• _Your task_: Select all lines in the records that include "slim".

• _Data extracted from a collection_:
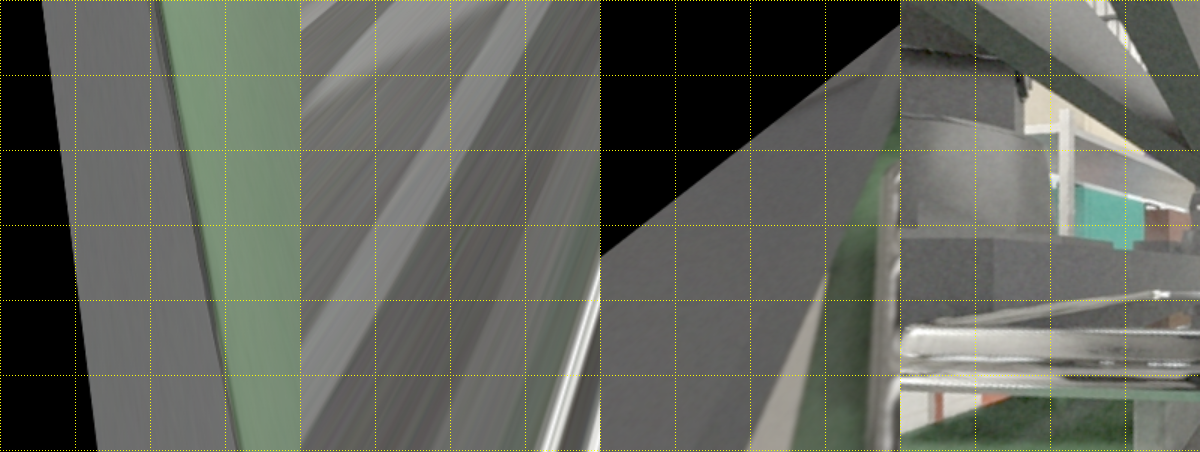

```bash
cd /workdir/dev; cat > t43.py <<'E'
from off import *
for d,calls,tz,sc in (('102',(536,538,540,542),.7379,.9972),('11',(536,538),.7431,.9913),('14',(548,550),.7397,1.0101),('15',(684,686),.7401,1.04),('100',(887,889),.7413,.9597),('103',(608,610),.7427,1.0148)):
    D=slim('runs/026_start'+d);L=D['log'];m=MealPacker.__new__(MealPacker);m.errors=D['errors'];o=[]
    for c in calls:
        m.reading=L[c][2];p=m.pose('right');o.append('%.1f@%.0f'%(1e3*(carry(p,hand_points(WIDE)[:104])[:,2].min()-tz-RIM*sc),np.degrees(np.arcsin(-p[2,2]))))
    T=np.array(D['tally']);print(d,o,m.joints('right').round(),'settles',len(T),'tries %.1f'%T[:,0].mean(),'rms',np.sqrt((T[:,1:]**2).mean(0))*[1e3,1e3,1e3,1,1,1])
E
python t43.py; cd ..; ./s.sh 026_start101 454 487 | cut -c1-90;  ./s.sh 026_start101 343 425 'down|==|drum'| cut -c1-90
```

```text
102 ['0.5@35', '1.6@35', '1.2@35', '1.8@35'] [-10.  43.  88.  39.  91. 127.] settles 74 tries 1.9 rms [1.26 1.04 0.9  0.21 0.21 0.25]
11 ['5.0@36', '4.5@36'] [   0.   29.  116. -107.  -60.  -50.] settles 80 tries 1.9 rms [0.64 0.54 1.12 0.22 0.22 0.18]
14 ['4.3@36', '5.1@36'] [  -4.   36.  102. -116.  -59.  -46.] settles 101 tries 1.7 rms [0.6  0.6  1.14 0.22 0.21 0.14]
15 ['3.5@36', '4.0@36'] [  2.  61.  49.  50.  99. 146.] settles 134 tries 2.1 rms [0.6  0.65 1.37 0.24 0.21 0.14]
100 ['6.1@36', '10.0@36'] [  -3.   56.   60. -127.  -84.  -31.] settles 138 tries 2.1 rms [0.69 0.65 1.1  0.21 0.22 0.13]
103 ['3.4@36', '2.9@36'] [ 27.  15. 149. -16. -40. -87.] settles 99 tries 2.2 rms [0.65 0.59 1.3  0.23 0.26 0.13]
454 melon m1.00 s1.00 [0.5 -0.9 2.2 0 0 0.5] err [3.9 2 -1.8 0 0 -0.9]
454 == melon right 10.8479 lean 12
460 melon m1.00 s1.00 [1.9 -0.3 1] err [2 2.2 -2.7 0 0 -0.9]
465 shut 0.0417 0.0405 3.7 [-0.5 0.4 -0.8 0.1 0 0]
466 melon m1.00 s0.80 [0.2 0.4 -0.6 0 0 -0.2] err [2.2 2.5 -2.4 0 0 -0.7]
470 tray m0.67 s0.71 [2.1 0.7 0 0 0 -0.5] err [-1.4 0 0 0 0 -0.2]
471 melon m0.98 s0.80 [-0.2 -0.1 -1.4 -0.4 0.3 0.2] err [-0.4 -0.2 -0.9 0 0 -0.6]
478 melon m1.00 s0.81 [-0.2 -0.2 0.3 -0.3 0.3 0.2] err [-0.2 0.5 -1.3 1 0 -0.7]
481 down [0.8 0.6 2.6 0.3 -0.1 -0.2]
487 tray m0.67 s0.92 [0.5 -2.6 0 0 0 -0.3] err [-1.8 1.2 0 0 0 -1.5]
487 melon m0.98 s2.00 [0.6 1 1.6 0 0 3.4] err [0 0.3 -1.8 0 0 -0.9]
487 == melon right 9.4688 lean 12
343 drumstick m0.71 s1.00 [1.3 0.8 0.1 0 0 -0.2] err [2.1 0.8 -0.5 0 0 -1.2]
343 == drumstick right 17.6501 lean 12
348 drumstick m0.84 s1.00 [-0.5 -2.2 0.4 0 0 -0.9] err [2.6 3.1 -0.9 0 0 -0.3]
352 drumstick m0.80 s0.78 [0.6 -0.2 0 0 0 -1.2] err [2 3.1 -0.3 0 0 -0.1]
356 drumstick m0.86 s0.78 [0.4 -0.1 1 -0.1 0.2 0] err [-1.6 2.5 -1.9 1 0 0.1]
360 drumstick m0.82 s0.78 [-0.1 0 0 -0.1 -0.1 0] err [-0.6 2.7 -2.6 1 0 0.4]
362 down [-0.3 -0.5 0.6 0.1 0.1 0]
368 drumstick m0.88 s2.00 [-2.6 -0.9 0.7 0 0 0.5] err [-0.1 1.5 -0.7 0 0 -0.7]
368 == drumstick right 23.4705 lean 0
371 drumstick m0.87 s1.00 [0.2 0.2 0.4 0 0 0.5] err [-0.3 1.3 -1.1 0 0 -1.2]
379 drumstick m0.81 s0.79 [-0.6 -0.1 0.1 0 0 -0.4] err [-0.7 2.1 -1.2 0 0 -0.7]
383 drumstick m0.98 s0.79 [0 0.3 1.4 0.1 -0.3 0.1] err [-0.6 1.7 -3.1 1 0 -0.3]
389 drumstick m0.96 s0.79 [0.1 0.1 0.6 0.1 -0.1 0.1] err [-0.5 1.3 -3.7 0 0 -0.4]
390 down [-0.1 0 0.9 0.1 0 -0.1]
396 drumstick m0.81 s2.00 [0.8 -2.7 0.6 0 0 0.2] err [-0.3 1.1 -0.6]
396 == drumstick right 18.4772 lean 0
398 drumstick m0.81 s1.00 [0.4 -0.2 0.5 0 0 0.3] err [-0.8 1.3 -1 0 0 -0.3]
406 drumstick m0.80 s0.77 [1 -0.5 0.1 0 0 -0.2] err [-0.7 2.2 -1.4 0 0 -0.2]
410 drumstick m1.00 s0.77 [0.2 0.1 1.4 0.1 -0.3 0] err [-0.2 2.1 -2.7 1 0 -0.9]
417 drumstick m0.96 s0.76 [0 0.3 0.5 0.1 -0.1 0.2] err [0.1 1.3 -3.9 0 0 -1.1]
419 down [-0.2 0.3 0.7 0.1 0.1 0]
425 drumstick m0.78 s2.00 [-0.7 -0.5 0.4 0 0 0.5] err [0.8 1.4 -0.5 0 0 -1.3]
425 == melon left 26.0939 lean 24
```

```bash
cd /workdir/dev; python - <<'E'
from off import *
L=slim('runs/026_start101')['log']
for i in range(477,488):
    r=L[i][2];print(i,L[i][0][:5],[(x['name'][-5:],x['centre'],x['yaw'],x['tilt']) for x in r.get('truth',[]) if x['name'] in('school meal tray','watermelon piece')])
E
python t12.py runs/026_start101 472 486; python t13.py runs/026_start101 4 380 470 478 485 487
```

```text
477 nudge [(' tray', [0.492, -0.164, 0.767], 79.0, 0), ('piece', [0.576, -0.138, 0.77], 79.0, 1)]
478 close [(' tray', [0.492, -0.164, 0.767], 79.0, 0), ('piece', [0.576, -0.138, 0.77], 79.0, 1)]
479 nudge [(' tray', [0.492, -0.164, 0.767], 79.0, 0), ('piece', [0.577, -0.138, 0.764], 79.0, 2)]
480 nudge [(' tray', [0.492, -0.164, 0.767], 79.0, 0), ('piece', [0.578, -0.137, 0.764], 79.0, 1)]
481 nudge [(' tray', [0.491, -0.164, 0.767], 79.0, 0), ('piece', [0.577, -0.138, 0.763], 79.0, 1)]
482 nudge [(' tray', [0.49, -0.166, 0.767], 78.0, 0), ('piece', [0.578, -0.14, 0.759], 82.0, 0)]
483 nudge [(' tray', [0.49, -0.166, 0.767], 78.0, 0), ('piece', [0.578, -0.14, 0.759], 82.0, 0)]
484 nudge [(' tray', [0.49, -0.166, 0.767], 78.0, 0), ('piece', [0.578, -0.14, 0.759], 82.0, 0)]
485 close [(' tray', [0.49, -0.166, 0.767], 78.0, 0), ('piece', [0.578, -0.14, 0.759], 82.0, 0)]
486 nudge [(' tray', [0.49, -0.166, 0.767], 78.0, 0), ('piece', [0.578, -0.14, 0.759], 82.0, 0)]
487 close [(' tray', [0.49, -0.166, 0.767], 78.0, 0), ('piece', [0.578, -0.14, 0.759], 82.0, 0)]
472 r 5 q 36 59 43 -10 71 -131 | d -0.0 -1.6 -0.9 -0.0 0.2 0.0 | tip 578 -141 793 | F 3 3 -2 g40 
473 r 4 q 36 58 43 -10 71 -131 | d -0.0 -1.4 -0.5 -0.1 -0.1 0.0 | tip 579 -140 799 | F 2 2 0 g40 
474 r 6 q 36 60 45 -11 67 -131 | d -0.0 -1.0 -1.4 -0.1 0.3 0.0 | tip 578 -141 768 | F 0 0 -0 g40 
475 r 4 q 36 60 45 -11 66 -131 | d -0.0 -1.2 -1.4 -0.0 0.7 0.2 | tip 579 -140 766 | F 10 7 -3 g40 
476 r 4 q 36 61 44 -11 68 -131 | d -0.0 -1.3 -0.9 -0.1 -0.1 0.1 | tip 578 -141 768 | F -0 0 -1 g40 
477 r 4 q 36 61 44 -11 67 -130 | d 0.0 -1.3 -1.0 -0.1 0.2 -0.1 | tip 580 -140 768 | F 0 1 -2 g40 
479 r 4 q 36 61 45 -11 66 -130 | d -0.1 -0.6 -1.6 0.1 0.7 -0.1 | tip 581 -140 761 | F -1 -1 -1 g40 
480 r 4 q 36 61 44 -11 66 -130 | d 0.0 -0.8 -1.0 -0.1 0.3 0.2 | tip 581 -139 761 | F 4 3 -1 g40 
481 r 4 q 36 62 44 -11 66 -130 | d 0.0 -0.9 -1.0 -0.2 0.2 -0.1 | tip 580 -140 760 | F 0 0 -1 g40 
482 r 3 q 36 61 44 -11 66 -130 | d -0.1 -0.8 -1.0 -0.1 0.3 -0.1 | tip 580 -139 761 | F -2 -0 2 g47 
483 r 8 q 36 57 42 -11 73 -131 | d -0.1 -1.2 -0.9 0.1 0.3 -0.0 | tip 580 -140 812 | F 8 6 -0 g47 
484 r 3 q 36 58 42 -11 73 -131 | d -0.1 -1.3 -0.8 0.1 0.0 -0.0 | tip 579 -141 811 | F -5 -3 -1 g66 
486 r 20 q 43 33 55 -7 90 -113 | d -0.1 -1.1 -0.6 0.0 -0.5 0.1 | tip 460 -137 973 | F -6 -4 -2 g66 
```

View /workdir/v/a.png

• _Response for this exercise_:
    D=slim('runs/026_start'+d);L=D['log'];m=MealPacker.__new__(MealPacker);m.errors=D['errors'];o=[]
L=slim('runs/026_start101')['log']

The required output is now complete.